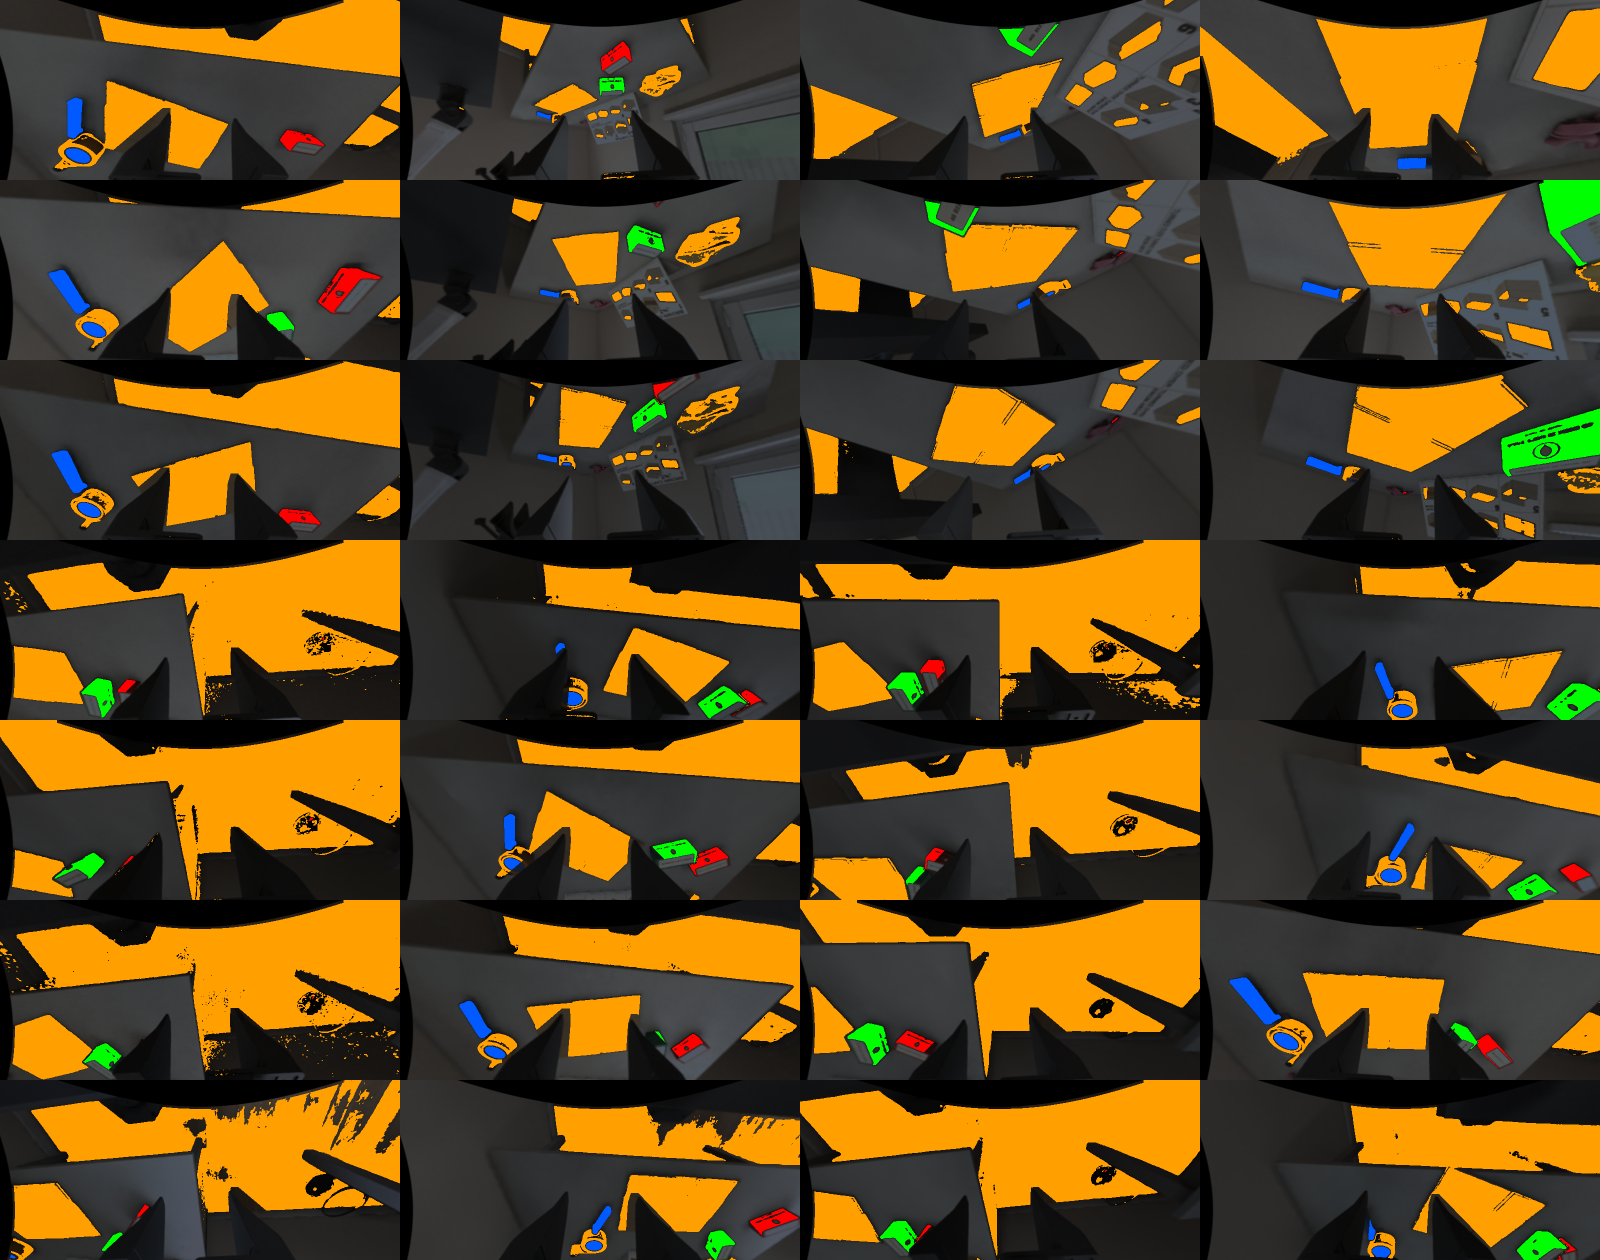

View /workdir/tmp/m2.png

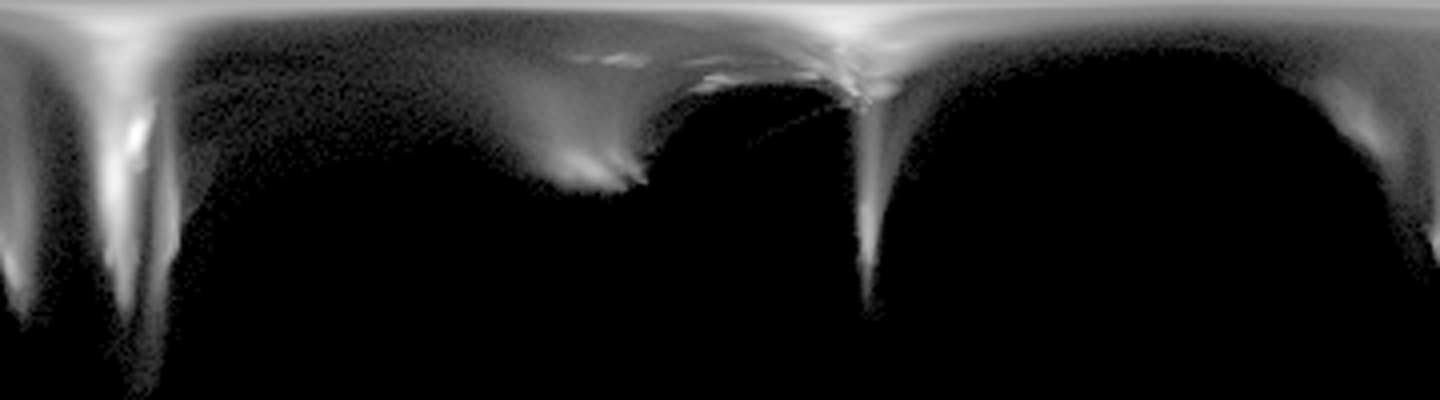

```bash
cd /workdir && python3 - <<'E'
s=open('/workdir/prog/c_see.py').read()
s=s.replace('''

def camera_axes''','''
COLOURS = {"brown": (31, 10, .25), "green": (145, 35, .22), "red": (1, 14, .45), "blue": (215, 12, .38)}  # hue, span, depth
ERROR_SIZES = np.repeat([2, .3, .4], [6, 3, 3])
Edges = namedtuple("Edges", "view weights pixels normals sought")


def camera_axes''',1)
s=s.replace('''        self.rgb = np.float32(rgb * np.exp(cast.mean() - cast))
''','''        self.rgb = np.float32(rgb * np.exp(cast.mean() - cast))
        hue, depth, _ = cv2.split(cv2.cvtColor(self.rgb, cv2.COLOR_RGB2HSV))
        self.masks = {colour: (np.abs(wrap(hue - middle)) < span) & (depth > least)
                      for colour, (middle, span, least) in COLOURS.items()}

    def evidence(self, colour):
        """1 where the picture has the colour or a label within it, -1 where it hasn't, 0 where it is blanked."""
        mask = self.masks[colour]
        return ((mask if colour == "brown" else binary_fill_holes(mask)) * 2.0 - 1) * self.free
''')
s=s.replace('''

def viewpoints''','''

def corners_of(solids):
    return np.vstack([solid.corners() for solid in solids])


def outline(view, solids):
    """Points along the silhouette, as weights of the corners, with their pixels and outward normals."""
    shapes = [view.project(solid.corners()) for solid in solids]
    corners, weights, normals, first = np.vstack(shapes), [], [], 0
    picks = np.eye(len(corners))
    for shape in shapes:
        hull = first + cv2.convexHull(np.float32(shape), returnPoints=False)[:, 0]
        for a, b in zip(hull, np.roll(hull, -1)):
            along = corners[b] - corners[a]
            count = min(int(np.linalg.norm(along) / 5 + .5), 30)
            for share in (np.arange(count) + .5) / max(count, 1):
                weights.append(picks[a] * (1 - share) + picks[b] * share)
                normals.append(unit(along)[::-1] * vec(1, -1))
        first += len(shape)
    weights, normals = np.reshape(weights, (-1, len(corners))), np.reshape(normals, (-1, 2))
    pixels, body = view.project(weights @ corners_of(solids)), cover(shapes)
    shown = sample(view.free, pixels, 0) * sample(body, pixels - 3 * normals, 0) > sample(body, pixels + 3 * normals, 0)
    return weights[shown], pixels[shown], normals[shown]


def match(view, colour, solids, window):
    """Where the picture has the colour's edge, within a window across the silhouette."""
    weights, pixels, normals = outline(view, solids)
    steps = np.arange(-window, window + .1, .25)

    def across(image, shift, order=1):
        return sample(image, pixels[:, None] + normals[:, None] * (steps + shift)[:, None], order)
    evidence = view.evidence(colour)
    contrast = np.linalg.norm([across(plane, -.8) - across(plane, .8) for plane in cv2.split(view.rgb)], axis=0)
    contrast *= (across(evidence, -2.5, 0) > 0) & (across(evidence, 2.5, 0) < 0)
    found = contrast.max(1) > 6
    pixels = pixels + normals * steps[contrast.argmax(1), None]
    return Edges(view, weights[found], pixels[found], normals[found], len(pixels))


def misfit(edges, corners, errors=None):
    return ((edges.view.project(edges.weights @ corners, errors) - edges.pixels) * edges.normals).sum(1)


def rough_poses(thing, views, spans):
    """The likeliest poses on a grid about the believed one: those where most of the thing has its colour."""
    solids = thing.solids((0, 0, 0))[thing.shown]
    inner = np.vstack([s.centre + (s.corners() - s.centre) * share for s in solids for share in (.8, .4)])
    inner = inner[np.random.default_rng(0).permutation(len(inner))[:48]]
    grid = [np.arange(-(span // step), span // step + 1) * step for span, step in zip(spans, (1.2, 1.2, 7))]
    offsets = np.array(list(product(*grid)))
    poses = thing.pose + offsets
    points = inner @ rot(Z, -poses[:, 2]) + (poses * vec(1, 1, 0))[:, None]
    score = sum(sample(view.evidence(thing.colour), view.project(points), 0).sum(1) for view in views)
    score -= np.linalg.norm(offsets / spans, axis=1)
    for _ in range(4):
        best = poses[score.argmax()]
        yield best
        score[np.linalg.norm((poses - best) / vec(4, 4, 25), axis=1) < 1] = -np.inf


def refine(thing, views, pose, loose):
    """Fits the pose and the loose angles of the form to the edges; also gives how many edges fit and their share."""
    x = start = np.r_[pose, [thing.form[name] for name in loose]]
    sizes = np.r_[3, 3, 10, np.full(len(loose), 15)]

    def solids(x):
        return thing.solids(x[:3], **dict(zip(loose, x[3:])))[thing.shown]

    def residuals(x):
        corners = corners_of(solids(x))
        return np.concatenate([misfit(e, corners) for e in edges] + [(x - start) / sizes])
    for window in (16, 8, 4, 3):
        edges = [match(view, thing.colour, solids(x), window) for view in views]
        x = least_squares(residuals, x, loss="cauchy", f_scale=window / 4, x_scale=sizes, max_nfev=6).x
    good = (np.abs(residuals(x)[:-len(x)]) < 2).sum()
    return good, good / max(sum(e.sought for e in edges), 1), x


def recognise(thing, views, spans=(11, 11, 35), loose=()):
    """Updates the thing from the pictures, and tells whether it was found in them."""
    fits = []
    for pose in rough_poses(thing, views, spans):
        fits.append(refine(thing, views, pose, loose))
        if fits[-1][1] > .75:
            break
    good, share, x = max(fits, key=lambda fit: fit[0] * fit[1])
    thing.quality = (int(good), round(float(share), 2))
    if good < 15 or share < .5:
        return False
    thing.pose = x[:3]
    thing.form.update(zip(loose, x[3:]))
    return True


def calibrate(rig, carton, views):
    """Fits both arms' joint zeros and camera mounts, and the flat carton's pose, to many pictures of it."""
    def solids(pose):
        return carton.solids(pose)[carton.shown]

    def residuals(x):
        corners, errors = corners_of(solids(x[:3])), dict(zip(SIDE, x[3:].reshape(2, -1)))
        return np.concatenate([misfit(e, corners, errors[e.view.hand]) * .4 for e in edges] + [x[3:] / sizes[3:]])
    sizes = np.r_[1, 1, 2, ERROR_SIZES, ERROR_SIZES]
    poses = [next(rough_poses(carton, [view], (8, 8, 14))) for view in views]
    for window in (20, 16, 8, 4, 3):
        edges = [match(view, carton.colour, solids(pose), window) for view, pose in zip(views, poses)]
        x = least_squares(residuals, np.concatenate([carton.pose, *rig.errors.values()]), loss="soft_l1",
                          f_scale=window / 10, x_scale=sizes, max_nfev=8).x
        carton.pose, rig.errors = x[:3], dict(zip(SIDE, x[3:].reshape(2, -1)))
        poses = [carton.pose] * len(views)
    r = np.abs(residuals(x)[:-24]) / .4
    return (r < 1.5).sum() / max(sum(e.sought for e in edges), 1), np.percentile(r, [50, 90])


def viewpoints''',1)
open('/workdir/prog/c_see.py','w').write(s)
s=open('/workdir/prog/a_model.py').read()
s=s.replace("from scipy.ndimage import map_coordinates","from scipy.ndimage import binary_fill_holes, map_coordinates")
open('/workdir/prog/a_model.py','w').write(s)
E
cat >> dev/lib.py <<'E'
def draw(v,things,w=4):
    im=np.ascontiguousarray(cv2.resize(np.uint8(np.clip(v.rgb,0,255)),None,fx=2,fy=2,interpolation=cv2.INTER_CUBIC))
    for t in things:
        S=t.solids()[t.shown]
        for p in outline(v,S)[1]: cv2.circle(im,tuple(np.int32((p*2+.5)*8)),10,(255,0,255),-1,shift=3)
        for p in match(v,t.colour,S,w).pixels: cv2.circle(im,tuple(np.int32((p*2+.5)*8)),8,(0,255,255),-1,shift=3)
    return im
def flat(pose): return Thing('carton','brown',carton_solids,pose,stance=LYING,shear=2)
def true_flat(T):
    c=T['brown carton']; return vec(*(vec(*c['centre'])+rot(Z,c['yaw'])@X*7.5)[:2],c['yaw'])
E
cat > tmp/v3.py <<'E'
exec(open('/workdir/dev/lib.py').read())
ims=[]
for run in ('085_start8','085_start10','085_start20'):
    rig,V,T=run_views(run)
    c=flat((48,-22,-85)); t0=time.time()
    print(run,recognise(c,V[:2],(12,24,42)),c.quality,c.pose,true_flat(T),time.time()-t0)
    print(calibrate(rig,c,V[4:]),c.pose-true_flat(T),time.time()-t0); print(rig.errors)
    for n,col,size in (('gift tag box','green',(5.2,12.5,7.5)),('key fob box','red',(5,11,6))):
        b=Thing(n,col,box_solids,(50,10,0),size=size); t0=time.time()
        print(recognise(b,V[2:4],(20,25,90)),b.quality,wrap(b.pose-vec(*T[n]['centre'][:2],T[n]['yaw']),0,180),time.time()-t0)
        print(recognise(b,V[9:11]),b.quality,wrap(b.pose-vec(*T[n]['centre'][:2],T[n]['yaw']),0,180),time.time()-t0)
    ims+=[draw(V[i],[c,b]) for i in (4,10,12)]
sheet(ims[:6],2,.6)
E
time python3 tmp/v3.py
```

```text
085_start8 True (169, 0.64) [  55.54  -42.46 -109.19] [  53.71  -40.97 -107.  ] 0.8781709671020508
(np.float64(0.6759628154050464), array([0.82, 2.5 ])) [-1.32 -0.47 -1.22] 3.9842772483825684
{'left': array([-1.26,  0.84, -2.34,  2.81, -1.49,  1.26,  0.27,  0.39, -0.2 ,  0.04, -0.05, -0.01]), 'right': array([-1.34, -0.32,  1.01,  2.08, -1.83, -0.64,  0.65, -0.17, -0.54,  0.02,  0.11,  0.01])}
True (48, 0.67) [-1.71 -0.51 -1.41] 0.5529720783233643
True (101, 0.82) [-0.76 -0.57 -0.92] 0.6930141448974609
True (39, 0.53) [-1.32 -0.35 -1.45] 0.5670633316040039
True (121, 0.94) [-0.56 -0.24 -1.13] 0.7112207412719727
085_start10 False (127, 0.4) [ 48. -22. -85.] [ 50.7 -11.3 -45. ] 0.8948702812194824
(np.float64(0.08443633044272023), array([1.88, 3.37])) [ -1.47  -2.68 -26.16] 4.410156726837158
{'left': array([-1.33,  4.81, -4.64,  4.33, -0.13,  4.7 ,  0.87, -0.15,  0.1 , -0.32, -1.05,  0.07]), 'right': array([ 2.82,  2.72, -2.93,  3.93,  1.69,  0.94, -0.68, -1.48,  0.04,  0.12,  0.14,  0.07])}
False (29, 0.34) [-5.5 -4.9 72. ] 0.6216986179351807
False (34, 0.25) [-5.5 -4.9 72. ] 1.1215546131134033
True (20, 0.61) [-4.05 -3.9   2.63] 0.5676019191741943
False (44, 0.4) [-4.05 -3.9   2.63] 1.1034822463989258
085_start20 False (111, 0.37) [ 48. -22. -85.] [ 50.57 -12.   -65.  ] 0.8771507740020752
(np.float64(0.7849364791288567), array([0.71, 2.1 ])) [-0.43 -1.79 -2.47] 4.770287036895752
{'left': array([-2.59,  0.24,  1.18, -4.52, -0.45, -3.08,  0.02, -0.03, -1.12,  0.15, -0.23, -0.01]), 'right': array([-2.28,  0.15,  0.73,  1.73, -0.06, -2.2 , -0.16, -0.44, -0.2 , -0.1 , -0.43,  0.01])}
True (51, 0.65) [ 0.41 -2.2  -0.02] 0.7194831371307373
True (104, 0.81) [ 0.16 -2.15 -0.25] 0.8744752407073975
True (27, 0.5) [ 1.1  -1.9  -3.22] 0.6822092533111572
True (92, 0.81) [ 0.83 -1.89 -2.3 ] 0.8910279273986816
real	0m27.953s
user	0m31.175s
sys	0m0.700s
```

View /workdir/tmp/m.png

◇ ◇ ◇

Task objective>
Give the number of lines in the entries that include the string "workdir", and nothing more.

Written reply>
8